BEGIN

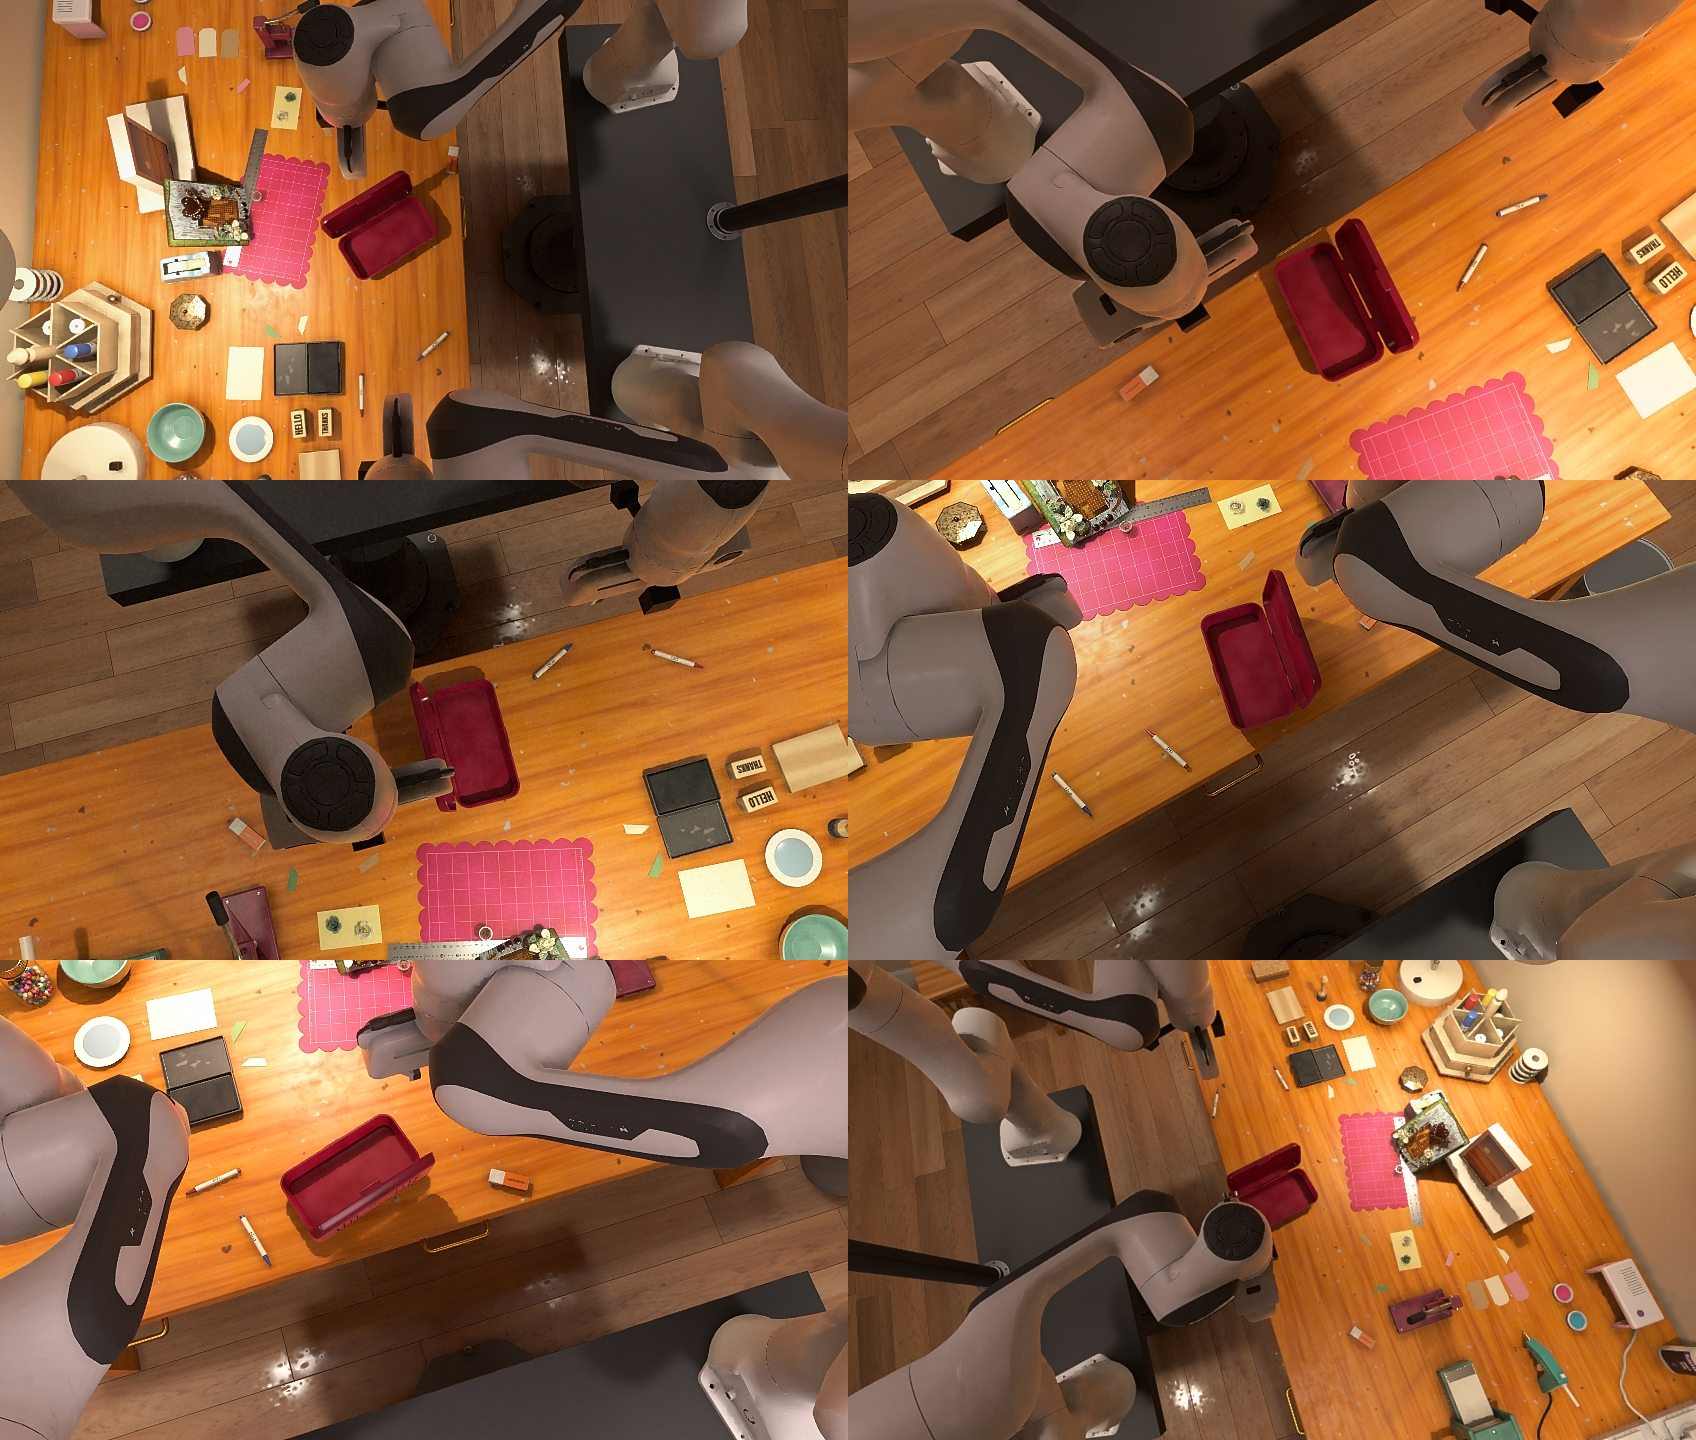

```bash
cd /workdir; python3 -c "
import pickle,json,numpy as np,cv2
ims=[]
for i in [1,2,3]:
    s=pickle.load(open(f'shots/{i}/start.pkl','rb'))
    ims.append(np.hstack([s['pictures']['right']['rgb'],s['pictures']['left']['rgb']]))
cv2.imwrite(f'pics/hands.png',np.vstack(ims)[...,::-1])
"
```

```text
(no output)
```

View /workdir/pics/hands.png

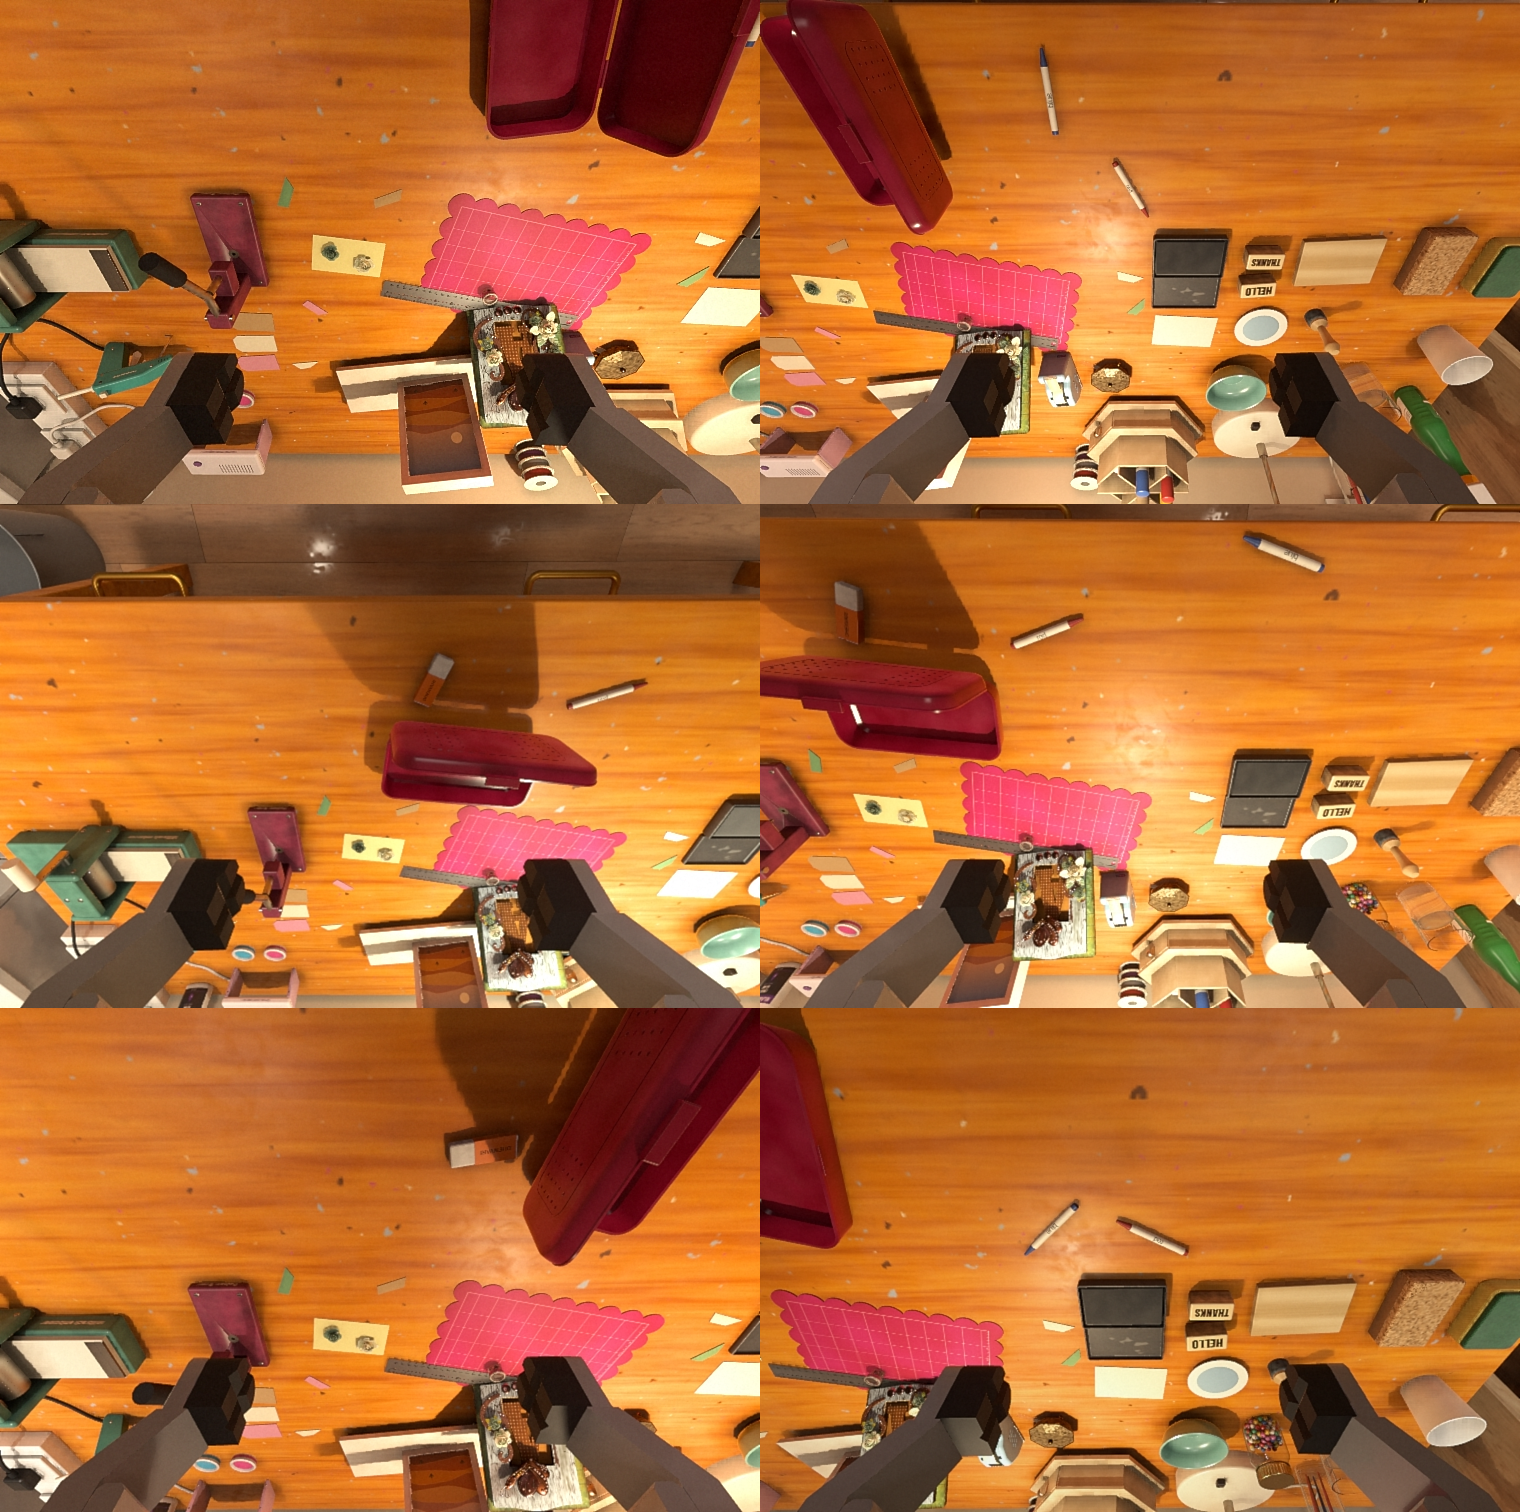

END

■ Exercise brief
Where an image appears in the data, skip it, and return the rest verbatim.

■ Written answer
```bash
cd /workdir; python3 -c "
import pickle,json,numpy as np,cv2
ims=[]
for i in [1,2,3]:
    s=pickle.load(open(f'shots/{i}/start.pkl','rb'))
    ims.append(np.hstack([s['pictures']['right']['rgb'],s['pictures']['left']['rgb']]))
cv2.imwrite(f'pics/hands.png',np.vstack(ims)[...,::-1])
"
```

```text
(no output)
```

View /workdir/pics/hands.png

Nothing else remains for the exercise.